I have continued to remove the comb when I check the hive, and allowed one lot to develop so that I could do a varroa check - but I can't carry on doing this forever - for one thing - all the effort the bees put into making it and the Queen laying eggs, which are just wasted.

Any suggestions?
 
slowly replace these frames with 14 x 12 frames which should be used in a beehause, google frame extension kits to change standard brood(which you have ) to 14 x 12. did omlet sell you the bees on these frames?
 
strips of wood length of bottom of frame and appropriate depth, hole drilled near each top corner and cable tied to bottom of frame. simple.
 
You have to manipulate your colony and work these frames out of your hive over time. Getting your bees off them and onto the 'proper' frames' is a start.
 
Thanks all.

No, I got the nuc from local BKeeper in the Association - not from Omlet. I will attempt the extensions as suggested.
 
Around 15% drones in a hive is normal. As is making comb. It's a really useful IPM method for varroa and when you have a VQ they are much more likely to get successfully mated if there is a large mass of drone pheromone at the appointed place.
 
decide which is warmest end of you beehaus and put your new 14x12 that end, the bees will migrate the nest towards the warm end and you migrate the old frames towards the cold end

as soon as they only contain uncapped honey ( or drones and honey) remove the old frames and feed the honey back to your bees

drone comb, leave it on,but is you must remove it only do it every three weeks, it does no harm, the bees will decide when the have too many drones and the making wax is the wasteful buiness and is the issue and it not how many unfertilised drone eggs HM lays
 
No, I got the nuc from local BKeeper in the Association - not from Omlet

I don't think it would have made a lot of difference to be honest. When I enquired about the nucs they provide, I think they were making it up as they went along - but basically, they seem to provide them on standard national frames - absolutely bonkers.

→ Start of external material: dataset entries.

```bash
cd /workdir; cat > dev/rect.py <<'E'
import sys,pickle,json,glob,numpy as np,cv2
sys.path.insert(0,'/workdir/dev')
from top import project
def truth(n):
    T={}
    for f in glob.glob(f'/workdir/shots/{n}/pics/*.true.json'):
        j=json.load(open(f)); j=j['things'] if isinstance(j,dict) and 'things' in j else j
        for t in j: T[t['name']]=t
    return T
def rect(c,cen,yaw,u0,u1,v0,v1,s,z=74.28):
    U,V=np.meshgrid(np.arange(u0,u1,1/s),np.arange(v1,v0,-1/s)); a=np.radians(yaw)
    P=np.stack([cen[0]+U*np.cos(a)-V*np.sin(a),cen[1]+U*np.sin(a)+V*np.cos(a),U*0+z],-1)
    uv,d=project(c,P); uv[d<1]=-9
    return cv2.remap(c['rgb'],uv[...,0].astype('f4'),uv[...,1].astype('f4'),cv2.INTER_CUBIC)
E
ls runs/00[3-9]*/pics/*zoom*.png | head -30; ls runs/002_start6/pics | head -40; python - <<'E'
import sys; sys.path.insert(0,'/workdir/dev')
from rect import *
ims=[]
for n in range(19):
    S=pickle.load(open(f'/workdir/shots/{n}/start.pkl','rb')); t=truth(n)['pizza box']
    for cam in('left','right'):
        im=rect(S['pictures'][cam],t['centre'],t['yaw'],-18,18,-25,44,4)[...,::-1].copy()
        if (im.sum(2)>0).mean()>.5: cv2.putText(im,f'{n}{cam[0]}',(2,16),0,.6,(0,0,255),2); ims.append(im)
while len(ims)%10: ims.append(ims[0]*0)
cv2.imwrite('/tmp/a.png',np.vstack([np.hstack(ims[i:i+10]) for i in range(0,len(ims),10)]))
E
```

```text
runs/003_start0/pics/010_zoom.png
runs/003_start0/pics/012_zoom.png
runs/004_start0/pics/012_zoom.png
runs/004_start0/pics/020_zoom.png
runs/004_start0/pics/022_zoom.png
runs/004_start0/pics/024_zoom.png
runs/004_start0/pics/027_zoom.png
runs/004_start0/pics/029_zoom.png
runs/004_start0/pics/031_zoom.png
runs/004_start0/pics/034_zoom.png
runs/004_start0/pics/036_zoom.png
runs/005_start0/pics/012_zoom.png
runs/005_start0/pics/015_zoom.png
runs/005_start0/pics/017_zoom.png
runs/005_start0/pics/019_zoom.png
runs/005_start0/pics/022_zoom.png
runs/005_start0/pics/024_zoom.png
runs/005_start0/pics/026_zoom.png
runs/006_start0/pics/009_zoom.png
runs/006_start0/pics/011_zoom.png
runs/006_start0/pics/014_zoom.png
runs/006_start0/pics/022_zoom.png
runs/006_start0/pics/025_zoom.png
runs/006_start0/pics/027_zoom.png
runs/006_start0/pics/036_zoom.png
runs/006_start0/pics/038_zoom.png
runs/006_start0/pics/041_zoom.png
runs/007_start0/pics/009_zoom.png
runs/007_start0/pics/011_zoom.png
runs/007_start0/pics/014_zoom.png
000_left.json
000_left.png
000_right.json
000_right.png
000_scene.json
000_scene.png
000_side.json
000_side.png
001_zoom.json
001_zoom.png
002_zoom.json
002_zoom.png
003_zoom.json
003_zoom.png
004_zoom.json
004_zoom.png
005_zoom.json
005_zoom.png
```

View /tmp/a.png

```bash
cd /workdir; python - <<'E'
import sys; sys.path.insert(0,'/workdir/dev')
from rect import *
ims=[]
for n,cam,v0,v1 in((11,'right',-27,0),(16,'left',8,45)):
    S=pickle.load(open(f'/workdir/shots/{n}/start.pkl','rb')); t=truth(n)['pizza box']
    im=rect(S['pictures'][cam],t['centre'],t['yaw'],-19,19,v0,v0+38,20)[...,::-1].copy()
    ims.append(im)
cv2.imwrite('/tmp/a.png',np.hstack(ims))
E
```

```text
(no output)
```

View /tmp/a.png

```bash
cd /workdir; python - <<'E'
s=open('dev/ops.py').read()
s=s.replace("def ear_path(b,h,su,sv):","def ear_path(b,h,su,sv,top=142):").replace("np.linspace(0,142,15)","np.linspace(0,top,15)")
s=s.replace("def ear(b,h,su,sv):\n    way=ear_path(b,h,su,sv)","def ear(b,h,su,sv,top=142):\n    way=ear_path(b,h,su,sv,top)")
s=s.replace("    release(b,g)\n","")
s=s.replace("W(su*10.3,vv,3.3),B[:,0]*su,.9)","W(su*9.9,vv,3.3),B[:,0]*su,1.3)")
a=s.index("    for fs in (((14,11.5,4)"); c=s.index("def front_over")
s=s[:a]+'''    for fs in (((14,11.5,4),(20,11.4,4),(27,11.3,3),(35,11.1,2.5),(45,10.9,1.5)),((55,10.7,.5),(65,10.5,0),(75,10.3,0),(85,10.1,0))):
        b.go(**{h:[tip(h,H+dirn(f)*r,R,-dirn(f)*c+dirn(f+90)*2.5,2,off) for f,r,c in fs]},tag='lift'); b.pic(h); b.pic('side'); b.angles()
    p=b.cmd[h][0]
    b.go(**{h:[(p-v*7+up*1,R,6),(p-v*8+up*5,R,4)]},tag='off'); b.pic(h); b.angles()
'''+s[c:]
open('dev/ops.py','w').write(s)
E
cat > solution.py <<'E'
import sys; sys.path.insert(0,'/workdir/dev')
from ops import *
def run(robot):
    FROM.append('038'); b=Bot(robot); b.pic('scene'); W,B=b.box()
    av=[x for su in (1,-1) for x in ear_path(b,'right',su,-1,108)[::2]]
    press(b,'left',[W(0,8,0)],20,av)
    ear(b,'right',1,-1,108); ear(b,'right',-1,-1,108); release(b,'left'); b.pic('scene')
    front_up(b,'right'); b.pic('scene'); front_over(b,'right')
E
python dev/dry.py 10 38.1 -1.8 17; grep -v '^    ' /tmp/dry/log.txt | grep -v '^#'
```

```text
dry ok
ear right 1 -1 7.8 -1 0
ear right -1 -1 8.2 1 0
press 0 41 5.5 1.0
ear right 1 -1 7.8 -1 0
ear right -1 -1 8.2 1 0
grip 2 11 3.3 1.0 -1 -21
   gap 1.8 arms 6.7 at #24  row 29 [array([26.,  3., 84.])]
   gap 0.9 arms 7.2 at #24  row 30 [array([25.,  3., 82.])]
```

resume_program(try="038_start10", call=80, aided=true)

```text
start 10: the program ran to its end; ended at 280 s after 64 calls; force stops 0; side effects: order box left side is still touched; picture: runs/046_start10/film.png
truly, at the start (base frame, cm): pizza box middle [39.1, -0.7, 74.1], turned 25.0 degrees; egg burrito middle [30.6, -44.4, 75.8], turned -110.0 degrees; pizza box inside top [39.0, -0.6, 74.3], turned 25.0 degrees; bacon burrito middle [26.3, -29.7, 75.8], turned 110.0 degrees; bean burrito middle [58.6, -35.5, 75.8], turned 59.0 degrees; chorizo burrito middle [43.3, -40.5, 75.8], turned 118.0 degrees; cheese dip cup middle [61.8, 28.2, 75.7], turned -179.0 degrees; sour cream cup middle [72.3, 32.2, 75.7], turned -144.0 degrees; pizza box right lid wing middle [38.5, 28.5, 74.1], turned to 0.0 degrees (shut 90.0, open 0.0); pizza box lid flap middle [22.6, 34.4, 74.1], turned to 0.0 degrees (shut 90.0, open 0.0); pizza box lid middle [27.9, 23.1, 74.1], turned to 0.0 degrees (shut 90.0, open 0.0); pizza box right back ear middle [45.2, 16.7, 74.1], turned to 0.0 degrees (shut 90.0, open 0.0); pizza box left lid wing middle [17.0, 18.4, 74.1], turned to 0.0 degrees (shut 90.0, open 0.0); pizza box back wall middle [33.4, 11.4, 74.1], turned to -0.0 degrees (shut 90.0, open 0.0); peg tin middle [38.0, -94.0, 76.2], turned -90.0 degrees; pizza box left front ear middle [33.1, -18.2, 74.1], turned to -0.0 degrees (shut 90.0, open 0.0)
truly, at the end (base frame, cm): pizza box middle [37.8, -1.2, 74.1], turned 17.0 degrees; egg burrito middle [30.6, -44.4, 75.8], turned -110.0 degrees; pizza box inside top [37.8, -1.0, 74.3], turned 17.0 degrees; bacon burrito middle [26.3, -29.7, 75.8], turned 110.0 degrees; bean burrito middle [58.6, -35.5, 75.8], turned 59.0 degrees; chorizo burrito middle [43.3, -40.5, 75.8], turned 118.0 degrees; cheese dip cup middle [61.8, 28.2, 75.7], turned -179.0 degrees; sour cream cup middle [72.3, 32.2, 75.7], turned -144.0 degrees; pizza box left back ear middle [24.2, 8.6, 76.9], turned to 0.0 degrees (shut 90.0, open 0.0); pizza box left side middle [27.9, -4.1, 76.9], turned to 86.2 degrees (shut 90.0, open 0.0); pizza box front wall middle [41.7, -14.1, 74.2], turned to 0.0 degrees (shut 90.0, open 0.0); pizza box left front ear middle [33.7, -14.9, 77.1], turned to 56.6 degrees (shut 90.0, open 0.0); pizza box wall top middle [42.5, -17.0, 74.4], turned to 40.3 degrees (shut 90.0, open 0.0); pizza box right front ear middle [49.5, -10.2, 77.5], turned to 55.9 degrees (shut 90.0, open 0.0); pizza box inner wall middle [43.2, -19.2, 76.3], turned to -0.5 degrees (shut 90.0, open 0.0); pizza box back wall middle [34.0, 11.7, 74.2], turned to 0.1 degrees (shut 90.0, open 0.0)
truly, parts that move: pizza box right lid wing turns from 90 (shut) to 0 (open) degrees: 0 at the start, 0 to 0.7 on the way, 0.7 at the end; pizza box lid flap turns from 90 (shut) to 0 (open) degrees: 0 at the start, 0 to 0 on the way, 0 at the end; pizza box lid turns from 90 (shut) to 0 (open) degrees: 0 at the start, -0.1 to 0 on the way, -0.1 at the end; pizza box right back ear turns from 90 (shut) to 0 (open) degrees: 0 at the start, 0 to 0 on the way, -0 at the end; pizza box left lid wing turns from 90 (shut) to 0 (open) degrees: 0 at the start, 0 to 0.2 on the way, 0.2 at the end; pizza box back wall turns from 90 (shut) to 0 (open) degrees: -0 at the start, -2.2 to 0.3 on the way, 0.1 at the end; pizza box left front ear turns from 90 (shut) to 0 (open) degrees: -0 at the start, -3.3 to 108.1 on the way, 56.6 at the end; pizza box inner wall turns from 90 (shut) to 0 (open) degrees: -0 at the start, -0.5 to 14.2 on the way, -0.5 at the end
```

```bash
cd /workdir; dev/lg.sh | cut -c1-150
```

I had the same issue as you - got my beehaus, and bought a nuc locally - naturally on National frames.
It took me most of last year to work them out - but I did in the end.

I could have done it quicker - but I had no idea what I was doing (many would argue I still don't... including myself) - I got them all out in the end. And as others have said - can be useful for culling drone brood.
 
- but I had no idea what I was doing (many would argue I still don't... including myself) - I got them all out in the end. And as others have said - can be useful for culling drone brood.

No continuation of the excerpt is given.